O sobrenome veio como um soco no meu estômago e tranquei minha respiração por alguns segundos antes de soltar lentamente, encarando os olhos de minha mãe como se fossem soltar fogo e me queimar inteiro vivo. Ela era irmã de minha ex-noiva.

— Sim. — Minha voz era só um fiapo.

— Ela iniciou um estágio em direito na empresa de Louis a dois anos, agora efetivada e ativa. Uma advogada e tanto, sabe? A pessoa que Louis enviou para cuidar dos assuntos da sua empresa enquanto está na França.

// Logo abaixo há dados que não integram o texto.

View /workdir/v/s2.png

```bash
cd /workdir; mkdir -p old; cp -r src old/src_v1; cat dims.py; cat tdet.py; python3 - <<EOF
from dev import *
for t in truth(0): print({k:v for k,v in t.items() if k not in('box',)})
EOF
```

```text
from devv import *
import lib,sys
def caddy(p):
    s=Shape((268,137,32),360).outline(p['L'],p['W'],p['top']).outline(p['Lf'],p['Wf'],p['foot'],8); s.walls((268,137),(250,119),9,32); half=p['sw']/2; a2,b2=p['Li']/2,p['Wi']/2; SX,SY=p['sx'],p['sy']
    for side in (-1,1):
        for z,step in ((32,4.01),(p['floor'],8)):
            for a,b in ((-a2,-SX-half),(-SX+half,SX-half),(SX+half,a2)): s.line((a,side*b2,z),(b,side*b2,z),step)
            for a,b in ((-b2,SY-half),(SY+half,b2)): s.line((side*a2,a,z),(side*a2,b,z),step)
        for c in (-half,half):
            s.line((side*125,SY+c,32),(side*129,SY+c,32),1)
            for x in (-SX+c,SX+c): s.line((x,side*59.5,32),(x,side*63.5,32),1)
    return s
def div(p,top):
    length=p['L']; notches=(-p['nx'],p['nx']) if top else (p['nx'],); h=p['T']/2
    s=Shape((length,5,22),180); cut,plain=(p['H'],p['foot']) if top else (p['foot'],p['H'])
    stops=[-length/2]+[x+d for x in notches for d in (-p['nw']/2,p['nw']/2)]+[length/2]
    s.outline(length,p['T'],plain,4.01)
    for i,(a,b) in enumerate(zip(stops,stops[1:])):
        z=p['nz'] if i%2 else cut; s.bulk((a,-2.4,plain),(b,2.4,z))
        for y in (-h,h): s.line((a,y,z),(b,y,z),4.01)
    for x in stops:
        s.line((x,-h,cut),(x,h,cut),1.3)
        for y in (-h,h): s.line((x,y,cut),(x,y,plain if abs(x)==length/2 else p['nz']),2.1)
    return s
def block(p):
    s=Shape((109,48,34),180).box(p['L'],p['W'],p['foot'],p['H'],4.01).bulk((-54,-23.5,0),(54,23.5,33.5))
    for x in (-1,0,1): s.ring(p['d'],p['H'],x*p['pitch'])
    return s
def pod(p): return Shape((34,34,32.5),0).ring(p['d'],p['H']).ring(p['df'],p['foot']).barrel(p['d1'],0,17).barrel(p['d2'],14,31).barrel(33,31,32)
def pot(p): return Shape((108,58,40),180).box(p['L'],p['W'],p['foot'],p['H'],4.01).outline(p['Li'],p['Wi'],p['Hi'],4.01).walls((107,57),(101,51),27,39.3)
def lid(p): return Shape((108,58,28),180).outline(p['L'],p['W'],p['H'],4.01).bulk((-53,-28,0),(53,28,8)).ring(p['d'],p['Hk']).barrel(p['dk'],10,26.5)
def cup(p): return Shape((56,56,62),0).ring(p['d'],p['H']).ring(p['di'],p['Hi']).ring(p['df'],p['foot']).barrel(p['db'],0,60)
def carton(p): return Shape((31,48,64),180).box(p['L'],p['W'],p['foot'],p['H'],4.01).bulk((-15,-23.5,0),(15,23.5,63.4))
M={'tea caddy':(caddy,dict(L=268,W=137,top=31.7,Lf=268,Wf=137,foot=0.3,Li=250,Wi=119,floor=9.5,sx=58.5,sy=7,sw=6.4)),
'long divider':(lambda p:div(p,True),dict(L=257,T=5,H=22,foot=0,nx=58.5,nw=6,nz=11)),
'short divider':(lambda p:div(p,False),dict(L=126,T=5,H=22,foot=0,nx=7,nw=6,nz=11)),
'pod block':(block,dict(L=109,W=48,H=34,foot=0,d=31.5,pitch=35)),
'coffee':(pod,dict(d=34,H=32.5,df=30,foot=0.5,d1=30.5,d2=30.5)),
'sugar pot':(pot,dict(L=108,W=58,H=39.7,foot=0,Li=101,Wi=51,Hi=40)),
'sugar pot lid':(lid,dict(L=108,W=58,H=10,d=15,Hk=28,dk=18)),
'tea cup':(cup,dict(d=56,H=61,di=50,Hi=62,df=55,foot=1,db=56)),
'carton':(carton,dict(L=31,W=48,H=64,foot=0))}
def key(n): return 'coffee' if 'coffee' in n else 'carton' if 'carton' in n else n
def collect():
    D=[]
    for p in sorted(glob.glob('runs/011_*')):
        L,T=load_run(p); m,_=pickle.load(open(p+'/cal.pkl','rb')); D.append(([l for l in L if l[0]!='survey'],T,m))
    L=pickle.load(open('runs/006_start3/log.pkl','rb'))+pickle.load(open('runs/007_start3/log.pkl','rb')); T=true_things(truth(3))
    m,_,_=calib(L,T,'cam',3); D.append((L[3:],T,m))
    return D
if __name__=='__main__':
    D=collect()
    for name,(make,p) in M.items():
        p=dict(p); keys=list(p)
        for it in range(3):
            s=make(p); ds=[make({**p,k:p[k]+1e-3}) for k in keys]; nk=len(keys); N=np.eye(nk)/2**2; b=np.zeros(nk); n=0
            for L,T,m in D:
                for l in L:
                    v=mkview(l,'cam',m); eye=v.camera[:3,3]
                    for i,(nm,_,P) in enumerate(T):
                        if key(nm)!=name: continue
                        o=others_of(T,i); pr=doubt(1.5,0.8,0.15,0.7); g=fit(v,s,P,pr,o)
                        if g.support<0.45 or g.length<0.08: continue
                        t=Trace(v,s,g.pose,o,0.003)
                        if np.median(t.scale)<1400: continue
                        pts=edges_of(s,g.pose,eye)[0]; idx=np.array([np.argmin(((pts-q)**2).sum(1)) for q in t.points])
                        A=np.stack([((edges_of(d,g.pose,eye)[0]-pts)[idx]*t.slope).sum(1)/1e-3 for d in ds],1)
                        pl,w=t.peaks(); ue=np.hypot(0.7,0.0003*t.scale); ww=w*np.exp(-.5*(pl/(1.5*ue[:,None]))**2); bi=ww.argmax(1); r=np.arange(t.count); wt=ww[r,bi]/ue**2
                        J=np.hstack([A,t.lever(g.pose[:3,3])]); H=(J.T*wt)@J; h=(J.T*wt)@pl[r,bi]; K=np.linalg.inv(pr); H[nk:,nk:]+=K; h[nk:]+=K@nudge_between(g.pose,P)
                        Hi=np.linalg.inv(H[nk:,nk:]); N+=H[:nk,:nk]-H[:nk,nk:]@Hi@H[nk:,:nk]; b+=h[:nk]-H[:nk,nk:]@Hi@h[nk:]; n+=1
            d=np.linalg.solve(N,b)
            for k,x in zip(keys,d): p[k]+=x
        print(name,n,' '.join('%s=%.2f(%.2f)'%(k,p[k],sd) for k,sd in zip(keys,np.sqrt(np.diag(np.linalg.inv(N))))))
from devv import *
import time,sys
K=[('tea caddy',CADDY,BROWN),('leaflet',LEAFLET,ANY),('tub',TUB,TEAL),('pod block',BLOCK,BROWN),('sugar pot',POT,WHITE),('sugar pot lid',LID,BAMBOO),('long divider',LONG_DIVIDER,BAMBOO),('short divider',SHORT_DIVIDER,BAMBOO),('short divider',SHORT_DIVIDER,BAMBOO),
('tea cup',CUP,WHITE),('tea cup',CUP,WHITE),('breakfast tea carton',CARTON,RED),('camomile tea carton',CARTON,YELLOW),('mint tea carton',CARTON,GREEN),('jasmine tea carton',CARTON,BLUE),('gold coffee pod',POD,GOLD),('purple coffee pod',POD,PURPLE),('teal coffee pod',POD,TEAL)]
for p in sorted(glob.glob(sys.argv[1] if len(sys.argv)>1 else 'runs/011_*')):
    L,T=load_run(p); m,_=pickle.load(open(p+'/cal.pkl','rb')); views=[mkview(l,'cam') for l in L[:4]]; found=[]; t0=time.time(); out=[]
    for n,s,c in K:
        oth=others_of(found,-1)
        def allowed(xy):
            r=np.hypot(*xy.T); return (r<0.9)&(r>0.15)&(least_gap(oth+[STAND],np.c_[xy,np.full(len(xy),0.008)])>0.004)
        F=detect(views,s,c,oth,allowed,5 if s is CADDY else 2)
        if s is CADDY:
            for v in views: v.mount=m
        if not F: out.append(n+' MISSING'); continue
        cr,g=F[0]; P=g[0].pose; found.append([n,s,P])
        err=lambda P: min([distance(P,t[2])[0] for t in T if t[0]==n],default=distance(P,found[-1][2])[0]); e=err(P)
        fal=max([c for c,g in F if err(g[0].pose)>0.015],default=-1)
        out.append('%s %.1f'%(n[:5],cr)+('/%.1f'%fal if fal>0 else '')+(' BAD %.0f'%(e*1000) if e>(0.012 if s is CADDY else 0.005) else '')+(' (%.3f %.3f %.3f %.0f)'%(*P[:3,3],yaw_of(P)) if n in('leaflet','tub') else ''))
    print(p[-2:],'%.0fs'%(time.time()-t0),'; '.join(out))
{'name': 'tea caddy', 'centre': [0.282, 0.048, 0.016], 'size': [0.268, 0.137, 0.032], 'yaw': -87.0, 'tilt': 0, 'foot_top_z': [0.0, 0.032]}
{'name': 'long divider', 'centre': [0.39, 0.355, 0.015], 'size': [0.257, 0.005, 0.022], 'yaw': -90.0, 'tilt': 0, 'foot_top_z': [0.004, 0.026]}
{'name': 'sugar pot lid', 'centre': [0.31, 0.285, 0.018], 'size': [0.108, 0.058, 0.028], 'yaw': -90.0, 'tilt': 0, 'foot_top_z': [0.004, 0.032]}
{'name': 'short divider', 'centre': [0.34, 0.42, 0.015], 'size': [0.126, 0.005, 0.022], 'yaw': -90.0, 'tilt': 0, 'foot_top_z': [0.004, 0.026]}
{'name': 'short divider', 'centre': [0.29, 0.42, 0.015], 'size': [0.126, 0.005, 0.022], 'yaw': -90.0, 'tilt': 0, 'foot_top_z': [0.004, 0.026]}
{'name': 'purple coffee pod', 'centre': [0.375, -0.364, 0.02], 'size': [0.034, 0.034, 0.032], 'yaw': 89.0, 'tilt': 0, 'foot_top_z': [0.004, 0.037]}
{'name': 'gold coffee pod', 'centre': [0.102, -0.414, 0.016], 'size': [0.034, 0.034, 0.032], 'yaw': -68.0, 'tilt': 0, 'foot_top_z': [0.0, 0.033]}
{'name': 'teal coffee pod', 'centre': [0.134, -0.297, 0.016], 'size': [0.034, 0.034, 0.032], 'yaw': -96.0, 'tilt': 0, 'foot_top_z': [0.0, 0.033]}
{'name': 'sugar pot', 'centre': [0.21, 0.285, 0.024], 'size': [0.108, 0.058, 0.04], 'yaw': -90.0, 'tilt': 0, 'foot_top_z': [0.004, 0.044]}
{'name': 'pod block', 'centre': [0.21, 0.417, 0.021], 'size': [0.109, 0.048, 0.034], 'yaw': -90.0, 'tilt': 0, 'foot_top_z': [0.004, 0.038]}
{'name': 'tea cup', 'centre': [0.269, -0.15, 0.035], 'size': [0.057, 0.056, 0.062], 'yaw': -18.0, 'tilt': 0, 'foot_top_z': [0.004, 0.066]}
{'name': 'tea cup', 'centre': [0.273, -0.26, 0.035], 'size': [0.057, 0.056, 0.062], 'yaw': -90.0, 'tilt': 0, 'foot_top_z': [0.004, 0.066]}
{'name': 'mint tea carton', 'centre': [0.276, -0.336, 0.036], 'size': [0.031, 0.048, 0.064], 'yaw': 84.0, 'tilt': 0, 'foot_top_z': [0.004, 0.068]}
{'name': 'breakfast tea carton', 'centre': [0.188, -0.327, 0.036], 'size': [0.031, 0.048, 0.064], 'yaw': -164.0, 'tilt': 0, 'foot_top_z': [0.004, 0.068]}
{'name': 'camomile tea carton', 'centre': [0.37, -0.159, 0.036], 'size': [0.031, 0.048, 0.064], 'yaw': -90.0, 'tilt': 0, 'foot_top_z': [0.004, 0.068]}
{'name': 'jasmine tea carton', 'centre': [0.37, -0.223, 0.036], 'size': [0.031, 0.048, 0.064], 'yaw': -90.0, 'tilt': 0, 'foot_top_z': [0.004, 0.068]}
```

    Meu cérebro capotou na minha mente. Nunca havia me permitido pensar nela ou sua família, se haviam ido embora, ou onde estava. O laboratório recusou meu acesso aos seus exames pois noivo não era o mesmo que marido, e eu sabia que por mais que tivesse o direito de saber se ela estava ou não esperando um filho, não teria esse poder. Desde o momento que havia optado pela vasectomia, sabia que não era um método de todo eficaz, mas jamais acreditei que aconteceria algo assim. Um filho. Preferi sempre acreditar que não.

— Aqui? — Sabia pela expressão satisfeita no rosto de minha mãe, que ela havia me atingido. Trazido lembranças sombrias para a luz de minha consciência.

— Na maioria dos dias, ela sequer vai estar aqui. Mas hoje em particular, ela está. — Um sorriso malicioso surgiu em seus lábios maquiados. — Tomei a liberdade de fazer uma pesquisa simples, já que sua ex-cunhada está bem debaixo dos seus olhos. Sabia que curiosamente, Primrose Campbell tem viajado poucas vezes por ano?

— Em que isso me interessaria? — Tentei me recompor, tentei fechar as portas e encerrar os gatilhos que aquela conversa havia desencadeado.

— Primrose viaja para uma cidadezinha, na França, pelo menos um ou duas vezes por ano nos últimos quatro anos. — As suas palavras pareciam me queimar vivo, eu estava em combustão espontânea em sua frente nesse exato momento. — Enviei Louis para tirar outra dúvida...

    Não.
    Minha mãe havia mandado Louis atrás dela.
    Com um sorriso diabólico nos lábios, ela deixou minha sala e praticamente me deixou um morto-vivo em minha cadeira.